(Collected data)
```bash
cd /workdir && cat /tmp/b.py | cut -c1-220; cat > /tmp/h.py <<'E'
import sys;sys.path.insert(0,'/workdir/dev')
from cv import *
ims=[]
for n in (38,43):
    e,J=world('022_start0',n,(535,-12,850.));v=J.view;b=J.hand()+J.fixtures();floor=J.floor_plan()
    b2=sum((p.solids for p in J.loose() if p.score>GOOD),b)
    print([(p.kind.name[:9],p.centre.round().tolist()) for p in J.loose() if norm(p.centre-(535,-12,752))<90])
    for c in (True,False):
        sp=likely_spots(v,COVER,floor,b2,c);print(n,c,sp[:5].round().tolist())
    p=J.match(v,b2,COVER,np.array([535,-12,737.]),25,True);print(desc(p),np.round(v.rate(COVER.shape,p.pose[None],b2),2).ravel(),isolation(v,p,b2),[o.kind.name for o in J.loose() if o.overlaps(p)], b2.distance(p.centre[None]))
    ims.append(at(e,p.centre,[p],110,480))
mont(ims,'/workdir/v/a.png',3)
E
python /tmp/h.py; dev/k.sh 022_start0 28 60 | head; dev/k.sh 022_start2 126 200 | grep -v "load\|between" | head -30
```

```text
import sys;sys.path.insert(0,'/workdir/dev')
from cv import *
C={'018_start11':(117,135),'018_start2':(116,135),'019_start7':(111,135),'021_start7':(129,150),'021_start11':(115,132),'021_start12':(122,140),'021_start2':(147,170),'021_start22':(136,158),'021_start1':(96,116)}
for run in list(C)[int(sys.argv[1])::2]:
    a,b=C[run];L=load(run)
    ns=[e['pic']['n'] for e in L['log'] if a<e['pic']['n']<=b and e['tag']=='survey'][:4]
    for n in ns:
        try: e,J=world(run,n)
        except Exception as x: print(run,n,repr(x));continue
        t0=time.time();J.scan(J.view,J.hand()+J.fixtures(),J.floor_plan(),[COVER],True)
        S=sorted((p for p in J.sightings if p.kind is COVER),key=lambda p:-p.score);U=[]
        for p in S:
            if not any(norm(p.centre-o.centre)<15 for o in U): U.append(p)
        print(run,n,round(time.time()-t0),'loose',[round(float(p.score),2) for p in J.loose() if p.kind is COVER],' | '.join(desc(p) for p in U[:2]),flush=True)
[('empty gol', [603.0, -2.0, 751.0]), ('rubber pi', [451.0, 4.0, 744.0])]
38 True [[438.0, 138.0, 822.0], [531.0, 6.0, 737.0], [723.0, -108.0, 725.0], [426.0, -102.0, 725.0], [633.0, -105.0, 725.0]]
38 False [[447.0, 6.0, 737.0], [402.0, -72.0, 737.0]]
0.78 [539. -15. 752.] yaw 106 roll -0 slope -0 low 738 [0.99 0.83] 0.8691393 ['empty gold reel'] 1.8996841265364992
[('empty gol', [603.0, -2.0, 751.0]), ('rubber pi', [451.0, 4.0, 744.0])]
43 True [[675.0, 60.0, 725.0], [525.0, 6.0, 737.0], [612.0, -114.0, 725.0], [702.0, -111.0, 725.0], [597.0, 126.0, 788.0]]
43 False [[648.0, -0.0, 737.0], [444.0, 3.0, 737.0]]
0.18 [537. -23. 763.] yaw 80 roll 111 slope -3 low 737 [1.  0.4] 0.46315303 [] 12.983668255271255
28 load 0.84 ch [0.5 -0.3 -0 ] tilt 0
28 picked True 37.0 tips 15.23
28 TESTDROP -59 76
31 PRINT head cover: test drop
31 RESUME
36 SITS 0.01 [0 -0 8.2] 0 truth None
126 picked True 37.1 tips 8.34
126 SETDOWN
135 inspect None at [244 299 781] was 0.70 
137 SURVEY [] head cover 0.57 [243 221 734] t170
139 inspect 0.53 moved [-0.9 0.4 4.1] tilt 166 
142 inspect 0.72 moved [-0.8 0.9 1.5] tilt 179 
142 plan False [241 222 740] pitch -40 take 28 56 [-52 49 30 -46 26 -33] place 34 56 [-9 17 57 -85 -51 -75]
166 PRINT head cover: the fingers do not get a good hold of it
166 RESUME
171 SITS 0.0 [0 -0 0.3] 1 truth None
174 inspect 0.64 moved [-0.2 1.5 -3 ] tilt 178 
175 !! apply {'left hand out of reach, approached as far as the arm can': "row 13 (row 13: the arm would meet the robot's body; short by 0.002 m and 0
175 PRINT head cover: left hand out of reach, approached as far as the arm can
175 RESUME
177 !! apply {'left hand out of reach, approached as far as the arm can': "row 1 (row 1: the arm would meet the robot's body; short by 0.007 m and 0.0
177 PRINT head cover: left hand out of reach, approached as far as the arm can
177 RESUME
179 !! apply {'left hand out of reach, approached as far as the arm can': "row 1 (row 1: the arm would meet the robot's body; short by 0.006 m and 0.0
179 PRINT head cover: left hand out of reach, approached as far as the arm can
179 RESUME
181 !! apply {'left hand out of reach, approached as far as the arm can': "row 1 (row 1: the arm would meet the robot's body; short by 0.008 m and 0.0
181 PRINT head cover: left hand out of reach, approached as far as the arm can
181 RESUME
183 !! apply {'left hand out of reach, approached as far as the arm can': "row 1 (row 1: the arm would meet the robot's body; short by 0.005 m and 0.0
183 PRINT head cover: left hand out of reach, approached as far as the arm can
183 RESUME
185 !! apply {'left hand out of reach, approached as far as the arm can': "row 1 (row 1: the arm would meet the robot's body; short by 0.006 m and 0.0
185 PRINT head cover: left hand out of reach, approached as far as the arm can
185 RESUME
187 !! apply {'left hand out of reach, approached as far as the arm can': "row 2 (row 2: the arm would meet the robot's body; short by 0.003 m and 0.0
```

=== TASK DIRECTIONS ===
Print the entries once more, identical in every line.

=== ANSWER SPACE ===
```bash
cd /workdir && cat /tmp/b.py | cut -c1-220; cat > /tmp/h.py <<'E'
import sys;sys.path.insert(0,'/workdir/dev')
from cv import *
ims=[]
for n in (38,43):
    e,J=world('022_start0',n,(535,-12,850.));v=J.view;b=J.hand()+J.fixtures();floor=J.floor_plan()
    b2=sum((p.solids for p in J.loose() if p.score>GOOD),b)
    print([(p.kind.name[:9],p.centre.round().tolist()) for p in J.loose() if norm(p.centre-(535,-12,752))<90])
    for c in (True,False):
        sp=likely_spots(v,COVER,floor,b2,c);print(n,c,sp[:5].round().tolist())
    p=J.match(v,b2,COVER,np.array([535,-12,737.]),25,True);print(desc(p),np.round(v.rate(COVER.shape,p.pose[None],b2),2).ravel(),isolation(v,p,b2),[o.kind.name for o in J.loose() if o.overlaps(p)], b2.distance(p.centre[None]))
    ims.append(at(e,p.centre,[p],110,480))
mont(ims,'/workdir/v/a.png',3)
E
python /tmp/h.py; dev/k.sh 022_start0 28 60 | head; dev/k.sh 022_start2 126 200 | grep -v "load\|between" | head -30
```

```text
import sys;sys.path.insert(0,'/workdir/dev')
from cv import *
C={'018_start11':(117,135),'018_start2':(116,135),'019_start7':(111,135),'021_start7':(129,150),'021_start11':(115,132),'021_start12':(122,140),'021_start2':(147,170),'021_start22':(136,158),'021_start1':(96,116)}
for run in list(C)[int(sys.argv[1])::2]:
    a,b=C[run];L=load(run)
    ns=[e['pic']['n'] for e in L['log'] if a<e['pic']['n']<=b and e['tag']=='survey'][:4]
    for n in ns:
        try: e,J=world(run,n)
        except Exception as x: print(run,n,repr(x));continue
        t0=time.time();J.scan(J.view,J.hand()+J.fixtures(),J.floor_plan(),[COVER],True)
        S=sorted((p for p in J.sightings if p.kind is COVER),key=lambda p:-p.score);U=[]
        for p in S:
            if not any(norm(p.centre-o.centre)<15 for o in U): U.append(p)
        print(run,n,round(time.time()-t0),'loose',[round(float(p.score),2) for p in J.loose() if p.kind is COVER],' | '.join(desc(p) for p in U[:2]),flush=True)
[('empty gol', [603.0, -2.0, 751.0]), ('rubber pi', [451.0, 4.0, 744.0])]
38 True [[438.0, 138.0, 822.0], [531.0, 6.0, 737.0], [723.0, -108.0, 725.0], [426.0, -102.0, 725.0], [633.0, -105.0, 725.0]]
38 False [[447.0, 6.0, 737.0], [402.0, -72.0, 737.0]]
0.78 [539. -15. 752.] yaw 106 roll -0 slope -0 low 738 [0.99 0.83] 0.8691393 ['empty gold reel'] 1.8996841265364992
[('empty gol', [603.0, -2.0, 751.0]), ('rubber pi', [451.0, 4.0, 744.0])]
43 True [[675.0, 60.0, 725.0], [525.0, 6.0, 737.0], [612.0, -114.0, 725.0], [702.0, -111.0, 725.0], [597.0, 126.0, 788.0]]
43 False [[648.0, -0.0, 737.0], [444.0, 3.0, 737.0]]
0.18 [537. -23. 763.] yaw 80 roll 111 slope -3 low 737 [1.  0.4] 0.46315303 [] 12.983668255271255
28 load 0.84 ch [0.5 -0.3 -0 ] tilt 0
28 picked True 37.0 tips 15.23
28 TESTDROP -59 76
31 PRINT head cover: test drop
31 RESUME
36 SITS 0.01 [0 -0 8.2] 0 truth None
126 picked True 37.1 tips 8.34
126 SETDOWN
135 inspect None at [244 299 781] was 0.70 
137 SURVEY [] head cover 0.57 [243 221 734] t170
139 inspect 0.53 moved [-0.9 0.4 4.1] tilt 166 
142 inspect 0.72 moved [-0.8 0.9 1.5] tilt 179 
142 plan False [241 222 740] pitch -40 take 28 56 [-52 49 30 -46 26 -33] place 34 56 [-9 17 57 -85 -51 -75]
166 PRINT head cover: the fingers do not get a good hold of it
166 RESUME
171 SITS 0.0 [0 -0 0.3] 1 truth None
174 inspect 0.64 moved [-0.2 1.5 -3 ] tilt 178 
175 !! apply {'left hand out of reach, approached as far as the arm can': "row 13 (row 13: the arm would meet the robot's body; short by 0.002 m and 0
175 PRINT head cover: left hand out of reach, approached as far as the arm can
175 RESUME
177 !! apply {'left hand out of reach, approached as far as the arm can': "row 1 (row 1: the arm would meet the robot's body; short by 0.007 m and 0.0
177 PRINT head cover: left hand out of reach, approached as far as the arm can
177 RESUME
179 !! apply {'left hand out of reach, approached as far as the arm can': "row 1 (row 1: the arm would meet the robot's body; short by 0.006 m and 0.0
179 PRINT head cover: left hand out of reach, approached as far as the arm can
179 RESUME
181 !! apply {'left hand out of reach, approached as far as the arm can': "row 1 (row 1: the arm would meet the robot's body; short by 0.008 m and 0.0
181 PRINT head cover: left hand out of reach, approached as far as the arm can
181 RESUME
183 !! apply {'left hand out of reach, approached as far as the arm can': "row 1 (row 1: the arm would meet the robot's body; short by 0.005 m and 0.0
183 PRINT head cover: left hand out of reach, approached as far as the arm can
183 RESUME
185 !! apply {'left hand out of reach, approached as far as the arm can': "row 1 (row 1: the arm would meet the robot's body; short by 0.006 m and 0.0
185 PRINT head cover: left hand out of reach, approached as far as the arm can
185 RESUME
187 !! apply {'left hand out of reach, approached as far as the arm can': "row 2 (row 2: the arm would meet the robot's body; short by 0.003 m and 0.0
```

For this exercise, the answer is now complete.